In January 1997, the Fed submitted for public comment another proposal that further relaxes the restrictions between Section 20 subsidiaries and their bank affiliates. Since 1987 when the original Section 20 firewalls were prescribed, the Fed implemented Section 23B of the Federal Reserve Act, which requires all inter-affiliate transactions to be on arm’s-length terms. Also, Section 23B prohibits representing that a bank is responsible for a Section 20 affiliate’s obligations, and prohibits a bank from purchasing certain products from a Section 20 affiliate. Thus, Section 23B makes many of the firewalls specifically designed for the securities affiliates redundant. In addition, as the Fed has gained experience in regulating banks’ securities affiliates, it has become apparent that some of the Section 20 firewalls are too conservative and impede their ability to operate efficiently and effectively. Modifying these restrictions would allow the bank and the securities affiliate to maximize synergies, enhance services, and possibly reduce costs.

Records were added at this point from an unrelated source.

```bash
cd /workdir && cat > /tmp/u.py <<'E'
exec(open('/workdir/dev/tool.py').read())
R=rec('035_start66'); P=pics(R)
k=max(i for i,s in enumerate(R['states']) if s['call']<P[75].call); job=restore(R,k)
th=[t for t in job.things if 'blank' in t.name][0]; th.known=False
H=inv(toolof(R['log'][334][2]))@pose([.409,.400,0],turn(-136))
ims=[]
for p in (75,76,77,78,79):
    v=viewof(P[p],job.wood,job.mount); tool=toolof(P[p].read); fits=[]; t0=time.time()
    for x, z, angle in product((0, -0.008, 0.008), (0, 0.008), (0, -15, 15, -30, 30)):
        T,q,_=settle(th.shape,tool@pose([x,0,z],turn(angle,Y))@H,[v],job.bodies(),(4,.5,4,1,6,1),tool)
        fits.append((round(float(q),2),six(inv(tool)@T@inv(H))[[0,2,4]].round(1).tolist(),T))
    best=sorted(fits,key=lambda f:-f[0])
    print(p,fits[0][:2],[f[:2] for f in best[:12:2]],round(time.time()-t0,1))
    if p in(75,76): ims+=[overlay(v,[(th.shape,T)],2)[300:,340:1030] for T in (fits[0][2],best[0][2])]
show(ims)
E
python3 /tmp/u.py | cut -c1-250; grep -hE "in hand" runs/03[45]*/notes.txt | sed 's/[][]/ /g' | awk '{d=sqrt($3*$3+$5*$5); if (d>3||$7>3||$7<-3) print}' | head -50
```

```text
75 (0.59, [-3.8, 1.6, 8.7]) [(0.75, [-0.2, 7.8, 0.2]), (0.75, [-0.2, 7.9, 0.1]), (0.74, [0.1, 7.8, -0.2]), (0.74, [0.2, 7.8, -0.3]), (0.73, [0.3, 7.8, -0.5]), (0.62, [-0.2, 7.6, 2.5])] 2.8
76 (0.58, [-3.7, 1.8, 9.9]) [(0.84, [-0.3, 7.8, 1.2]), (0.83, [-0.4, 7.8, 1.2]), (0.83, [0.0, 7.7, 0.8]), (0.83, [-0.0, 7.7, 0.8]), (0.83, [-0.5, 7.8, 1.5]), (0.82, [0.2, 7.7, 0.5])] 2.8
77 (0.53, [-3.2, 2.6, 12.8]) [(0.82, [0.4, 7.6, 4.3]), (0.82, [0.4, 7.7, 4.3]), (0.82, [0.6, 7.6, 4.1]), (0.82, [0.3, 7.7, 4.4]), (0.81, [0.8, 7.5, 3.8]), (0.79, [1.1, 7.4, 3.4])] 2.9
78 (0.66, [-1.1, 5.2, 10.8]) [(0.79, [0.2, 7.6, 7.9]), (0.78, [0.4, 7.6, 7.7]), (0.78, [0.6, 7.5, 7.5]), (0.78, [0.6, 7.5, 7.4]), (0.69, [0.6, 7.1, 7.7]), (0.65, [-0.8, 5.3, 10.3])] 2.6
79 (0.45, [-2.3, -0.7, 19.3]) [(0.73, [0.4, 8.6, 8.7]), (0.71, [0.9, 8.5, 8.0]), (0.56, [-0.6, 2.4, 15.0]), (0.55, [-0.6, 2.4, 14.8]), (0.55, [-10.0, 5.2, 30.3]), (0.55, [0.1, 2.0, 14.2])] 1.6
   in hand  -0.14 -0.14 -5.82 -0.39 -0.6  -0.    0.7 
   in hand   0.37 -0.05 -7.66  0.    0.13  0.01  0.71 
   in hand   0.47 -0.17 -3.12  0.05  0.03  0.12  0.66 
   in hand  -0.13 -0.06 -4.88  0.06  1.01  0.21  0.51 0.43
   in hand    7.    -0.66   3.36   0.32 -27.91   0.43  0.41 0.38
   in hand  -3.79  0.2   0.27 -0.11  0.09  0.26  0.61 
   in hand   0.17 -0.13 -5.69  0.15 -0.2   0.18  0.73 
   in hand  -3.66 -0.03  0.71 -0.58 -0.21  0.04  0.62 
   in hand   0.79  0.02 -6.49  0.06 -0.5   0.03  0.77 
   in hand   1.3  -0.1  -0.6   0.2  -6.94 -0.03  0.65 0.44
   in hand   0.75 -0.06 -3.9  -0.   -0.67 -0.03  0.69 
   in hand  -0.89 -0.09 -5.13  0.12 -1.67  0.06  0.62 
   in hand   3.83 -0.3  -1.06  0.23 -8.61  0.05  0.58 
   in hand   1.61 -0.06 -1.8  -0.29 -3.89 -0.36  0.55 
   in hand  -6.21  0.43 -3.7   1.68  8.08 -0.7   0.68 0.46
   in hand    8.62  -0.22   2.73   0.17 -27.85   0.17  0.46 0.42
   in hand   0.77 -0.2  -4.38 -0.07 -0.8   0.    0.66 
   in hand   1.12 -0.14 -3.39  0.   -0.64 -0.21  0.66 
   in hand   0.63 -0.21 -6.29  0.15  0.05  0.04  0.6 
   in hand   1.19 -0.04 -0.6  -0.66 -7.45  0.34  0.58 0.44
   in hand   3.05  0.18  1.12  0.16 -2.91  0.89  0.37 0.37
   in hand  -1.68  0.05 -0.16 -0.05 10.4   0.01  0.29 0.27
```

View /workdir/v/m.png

Nevertheless, important policy questions remain to be addressed. While policymakers seem to be in general agreement that the Glass-Steagall Act should be repealed, there is vigorous debate on how to integrate commercial and investment banking. At issue are: How can the financial services industry be modernized without compromising the safety and soundness of the banking system? What degree of integration among financial services providers, and between financial and non-financial firms, would be socially desirable? How should the new financial services firms be organized and regulated?

Conclusion

Although the Glass-Steagall Act, which separates commercial banking from investment banking, has been targeted for repeal for many years, the reform effort has failed each time. However, in enforcing the law, banking regulators have some leeway in providing limited relief for banking firms to engage in ineligible securities activities through their Section 20 subsidiaries. Despite being hamstrung by numerous restrictions, banks’ securities affiliates have been able to foster meaningful competition in the somewhat concentrated investment banking market. As financial services customers are benefiting from banking firms’ penetration into the securities market, the restrictions on Section 20 securities affiliates are being gradually relaxed. Nevertheless, true financial modernization can be accomplished only by reforming the Glass-Steagall Act, rather than by loosening banking regulations. The success of banks’ securities affiliates should be viewed as convincing economic evidence to support such reform.